Essa percepção ficou ainda mais clara depois de Donald Trump mudar o discurso, de um tom ufanista no fim de semana - como se a queda do regime iraniano fosse uma questão de dias - para outro, mais cuidadoso, na segunda, 2, quando admitiu que a campanha militar poderia durar “de quatro a cinco semanas”. Para analistas, o presidente americano simplesmente reconheceu não ter um plano claro para o desfecho da crise.

O petróleo Brent subiu até 13% no primeiro dia de negociações após os ataques ao Irã, atingindo US$ 82,37 o barril, antes de recuar e fechar em torno de US$ 77 o barril, com alta de 7% em Londres.

Os preços do ouro subiram 1,6%, para US$ 5.362 a onça troy, com investidores buscando ativos de refúgio. O dólar valorizou-se 0,4% em relação a uma cesta de moedas de seus principais parceiros comerciais. As bolsas asiáticas recuaram na segunda-feira, com o índice Topix do Japão e o Hang Seng de Hong Kong caindo 1,5% e 1,4%, respectivamente.

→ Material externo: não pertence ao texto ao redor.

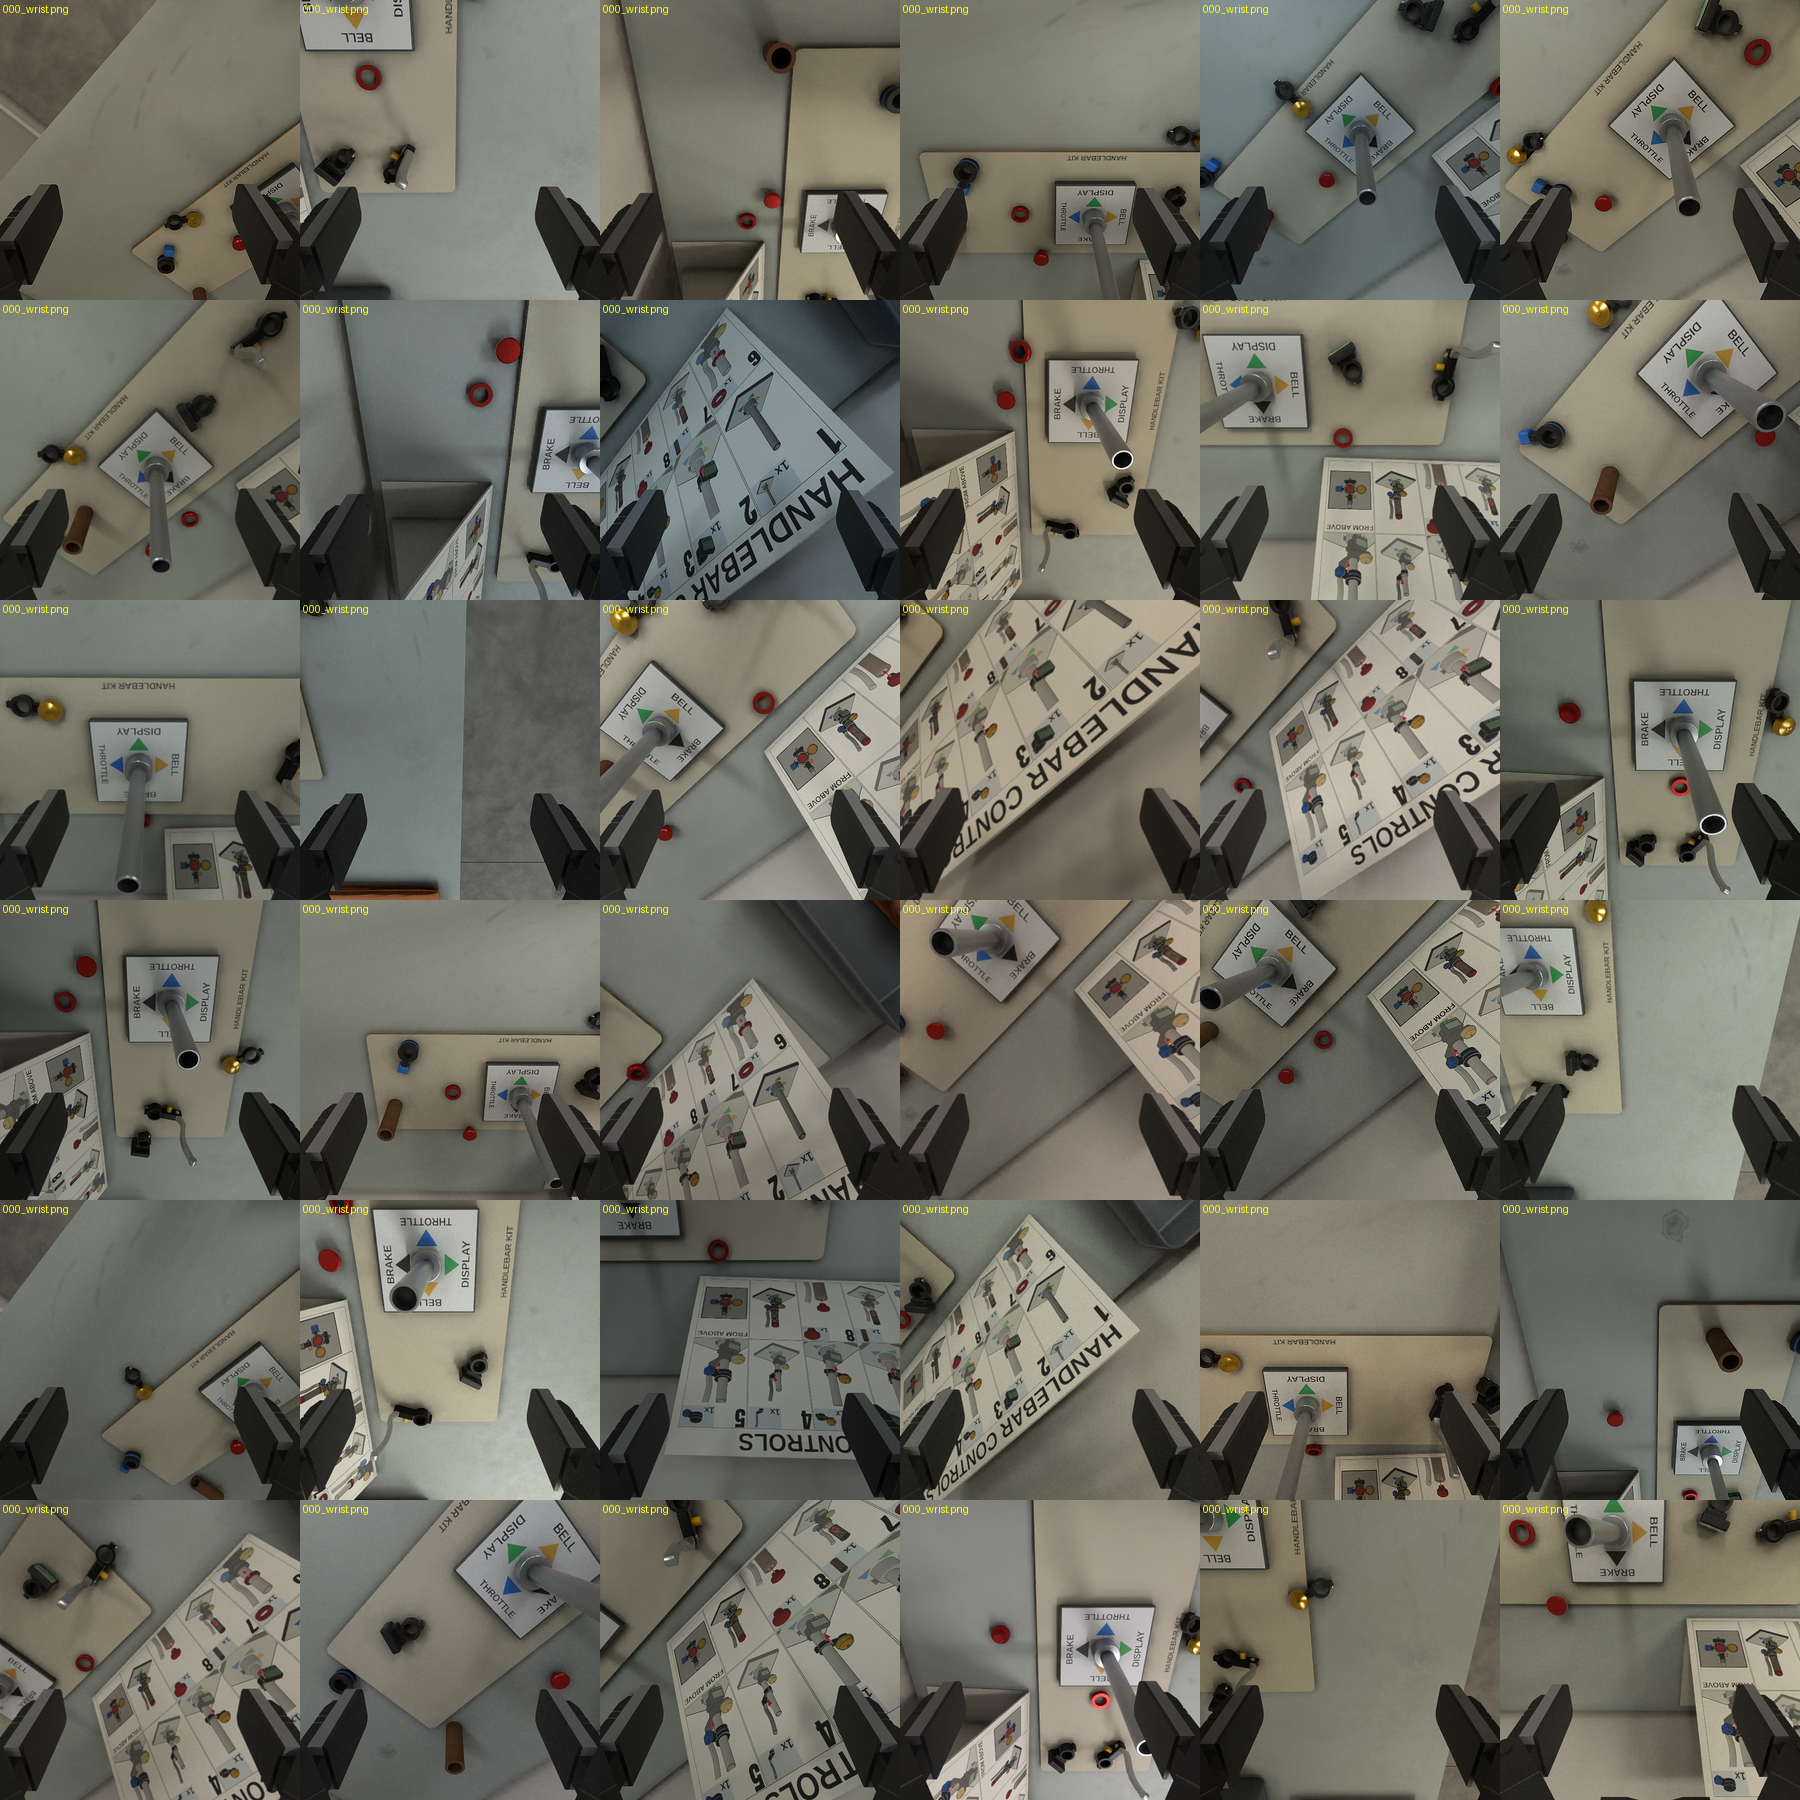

A elevação da cotação do barril já era esperada e não chegava a preocupar a Casa Branca, tendo em vista o excesso de oferta de petróleo, de 2 a 3 milhões de barris por dia, no mercado internacional – quase o triplo da demanda, segundo cálculos da Agência Internacional de Energia (IEA, na sigla em inglês).

Durante o período da intervenção militar dos EUA no Iraque, entre 2003 e 2011, o preço médio do petróleo bruto foi de aproximadamente US$ 72 por barril. Ajustando para valores atuais, isso equivale a mais de US$ 100 por barril – bem acima da cotação atual.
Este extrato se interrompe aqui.